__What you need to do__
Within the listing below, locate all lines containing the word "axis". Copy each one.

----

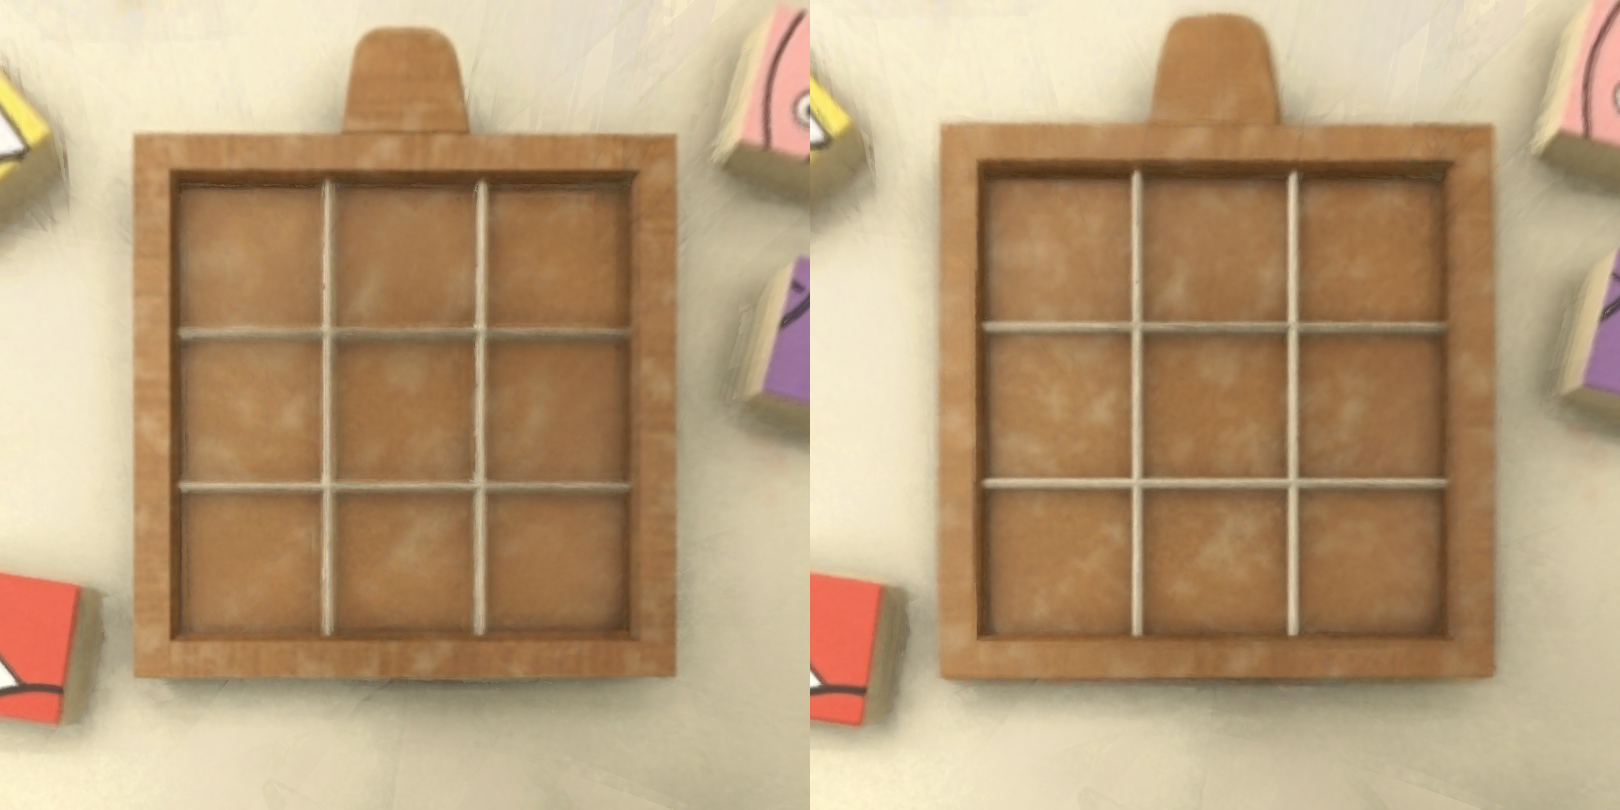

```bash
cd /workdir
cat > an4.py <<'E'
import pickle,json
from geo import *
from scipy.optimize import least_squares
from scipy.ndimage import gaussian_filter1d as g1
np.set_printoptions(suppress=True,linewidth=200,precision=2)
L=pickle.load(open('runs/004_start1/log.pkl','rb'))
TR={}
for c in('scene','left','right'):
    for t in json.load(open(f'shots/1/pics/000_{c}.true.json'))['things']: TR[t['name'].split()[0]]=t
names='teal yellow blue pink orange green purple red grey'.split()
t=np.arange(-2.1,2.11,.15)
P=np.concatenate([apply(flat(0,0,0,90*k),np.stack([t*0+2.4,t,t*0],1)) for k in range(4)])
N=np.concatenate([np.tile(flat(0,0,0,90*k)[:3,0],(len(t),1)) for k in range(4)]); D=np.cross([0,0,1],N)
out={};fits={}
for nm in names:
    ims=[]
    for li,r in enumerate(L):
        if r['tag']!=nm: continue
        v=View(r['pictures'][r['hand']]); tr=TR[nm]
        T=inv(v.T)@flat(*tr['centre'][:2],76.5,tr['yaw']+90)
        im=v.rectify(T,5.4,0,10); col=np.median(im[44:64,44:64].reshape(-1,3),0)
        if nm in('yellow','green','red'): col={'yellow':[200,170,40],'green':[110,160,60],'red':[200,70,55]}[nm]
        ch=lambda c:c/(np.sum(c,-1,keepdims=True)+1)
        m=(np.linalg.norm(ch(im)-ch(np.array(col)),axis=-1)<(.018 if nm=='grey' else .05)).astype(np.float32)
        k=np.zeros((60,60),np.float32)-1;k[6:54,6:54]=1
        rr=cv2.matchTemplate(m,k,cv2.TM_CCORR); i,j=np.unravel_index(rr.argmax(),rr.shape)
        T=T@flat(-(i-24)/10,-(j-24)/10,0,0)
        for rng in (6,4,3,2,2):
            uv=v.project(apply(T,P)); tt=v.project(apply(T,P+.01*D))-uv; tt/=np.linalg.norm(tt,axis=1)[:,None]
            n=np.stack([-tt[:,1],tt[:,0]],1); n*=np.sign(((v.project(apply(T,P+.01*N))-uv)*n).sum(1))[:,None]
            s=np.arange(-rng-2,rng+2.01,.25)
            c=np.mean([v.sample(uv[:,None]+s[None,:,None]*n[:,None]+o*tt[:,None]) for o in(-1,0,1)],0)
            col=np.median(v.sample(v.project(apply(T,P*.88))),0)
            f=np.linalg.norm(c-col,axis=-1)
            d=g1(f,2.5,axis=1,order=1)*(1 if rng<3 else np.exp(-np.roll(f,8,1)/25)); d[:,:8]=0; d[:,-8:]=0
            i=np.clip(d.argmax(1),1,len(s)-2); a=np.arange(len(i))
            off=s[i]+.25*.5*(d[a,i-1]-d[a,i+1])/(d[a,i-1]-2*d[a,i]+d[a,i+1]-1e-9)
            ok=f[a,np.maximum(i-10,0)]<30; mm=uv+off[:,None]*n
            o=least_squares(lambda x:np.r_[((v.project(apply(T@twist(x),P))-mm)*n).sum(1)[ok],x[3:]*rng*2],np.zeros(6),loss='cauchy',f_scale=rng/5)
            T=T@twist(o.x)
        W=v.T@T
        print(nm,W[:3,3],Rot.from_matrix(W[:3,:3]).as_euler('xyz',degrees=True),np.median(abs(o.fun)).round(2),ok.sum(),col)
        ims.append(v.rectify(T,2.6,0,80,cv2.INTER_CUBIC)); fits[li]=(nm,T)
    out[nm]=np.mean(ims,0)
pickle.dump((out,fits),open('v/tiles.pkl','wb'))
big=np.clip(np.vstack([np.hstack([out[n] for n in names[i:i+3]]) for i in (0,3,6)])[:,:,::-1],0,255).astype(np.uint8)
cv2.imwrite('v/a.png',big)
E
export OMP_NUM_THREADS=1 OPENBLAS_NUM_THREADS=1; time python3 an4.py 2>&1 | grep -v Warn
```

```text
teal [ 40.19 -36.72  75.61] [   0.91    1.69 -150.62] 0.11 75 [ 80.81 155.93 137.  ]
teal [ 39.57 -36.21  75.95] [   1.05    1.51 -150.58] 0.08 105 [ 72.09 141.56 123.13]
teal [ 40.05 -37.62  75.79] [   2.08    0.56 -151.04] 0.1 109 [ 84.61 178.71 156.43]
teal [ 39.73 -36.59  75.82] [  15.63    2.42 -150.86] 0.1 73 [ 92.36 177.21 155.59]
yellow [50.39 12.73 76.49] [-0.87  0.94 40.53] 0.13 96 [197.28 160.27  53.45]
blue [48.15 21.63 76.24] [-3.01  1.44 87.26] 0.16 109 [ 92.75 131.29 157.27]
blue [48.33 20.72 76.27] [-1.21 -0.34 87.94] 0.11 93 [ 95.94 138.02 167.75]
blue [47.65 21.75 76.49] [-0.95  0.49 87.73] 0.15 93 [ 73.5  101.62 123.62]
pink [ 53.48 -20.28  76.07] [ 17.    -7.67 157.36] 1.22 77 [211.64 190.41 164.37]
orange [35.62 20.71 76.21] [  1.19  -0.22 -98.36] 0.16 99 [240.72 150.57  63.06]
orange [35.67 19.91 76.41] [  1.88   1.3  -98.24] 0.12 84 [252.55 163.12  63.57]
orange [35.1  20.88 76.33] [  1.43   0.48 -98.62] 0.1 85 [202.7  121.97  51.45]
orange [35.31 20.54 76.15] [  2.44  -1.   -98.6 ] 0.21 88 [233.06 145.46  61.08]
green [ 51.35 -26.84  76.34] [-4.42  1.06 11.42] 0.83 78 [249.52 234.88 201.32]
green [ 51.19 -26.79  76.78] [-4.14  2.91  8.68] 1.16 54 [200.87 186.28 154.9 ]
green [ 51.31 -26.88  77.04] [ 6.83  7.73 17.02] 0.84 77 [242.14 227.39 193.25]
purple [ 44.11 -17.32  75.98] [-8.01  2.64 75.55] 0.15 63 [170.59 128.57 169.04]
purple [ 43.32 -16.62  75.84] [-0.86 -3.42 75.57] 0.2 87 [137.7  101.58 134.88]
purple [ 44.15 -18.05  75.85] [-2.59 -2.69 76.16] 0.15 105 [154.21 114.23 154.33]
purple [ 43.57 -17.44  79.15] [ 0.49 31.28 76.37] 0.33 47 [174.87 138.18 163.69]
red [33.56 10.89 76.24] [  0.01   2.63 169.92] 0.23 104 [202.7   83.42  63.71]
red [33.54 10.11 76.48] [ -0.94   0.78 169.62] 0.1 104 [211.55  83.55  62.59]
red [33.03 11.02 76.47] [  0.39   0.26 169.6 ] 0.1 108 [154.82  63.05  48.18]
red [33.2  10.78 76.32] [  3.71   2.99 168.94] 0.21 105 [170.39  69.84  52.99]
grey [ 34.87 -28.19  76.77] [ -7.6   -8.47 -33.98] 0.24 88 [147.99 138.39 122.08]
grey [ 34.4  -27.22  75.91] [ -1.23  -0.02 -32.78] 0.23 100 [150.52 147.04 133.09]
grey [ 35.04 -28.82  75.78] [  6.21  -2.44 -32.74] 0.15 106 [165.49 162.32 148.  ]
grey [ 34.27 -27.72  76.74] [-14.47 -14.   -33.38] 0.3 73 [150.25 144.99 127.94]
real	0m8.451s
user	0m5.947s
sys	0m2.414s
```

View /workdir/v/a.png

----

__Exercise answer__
        m=(np.linalg.norm(ch(im)-ch(np.array(col)),axis=-1)<(.018 if nm=='grey' else .05)).astype(np.float32)
            uv=v.project(apply(T,P)); tt=v.project(apply(T,P+.01*D))-uv; tt/=np.linalg.norm(tt,axis=1)[:,None]
            f=np.linalg.norm(c-col,axis=-1)
            d=g1(f,2.5,axis=1,order=1)*(1 if rng<3 else np.exp(-np.roll(f,8,1)/25)); d[:,:8]=0; d[:,-8:]=0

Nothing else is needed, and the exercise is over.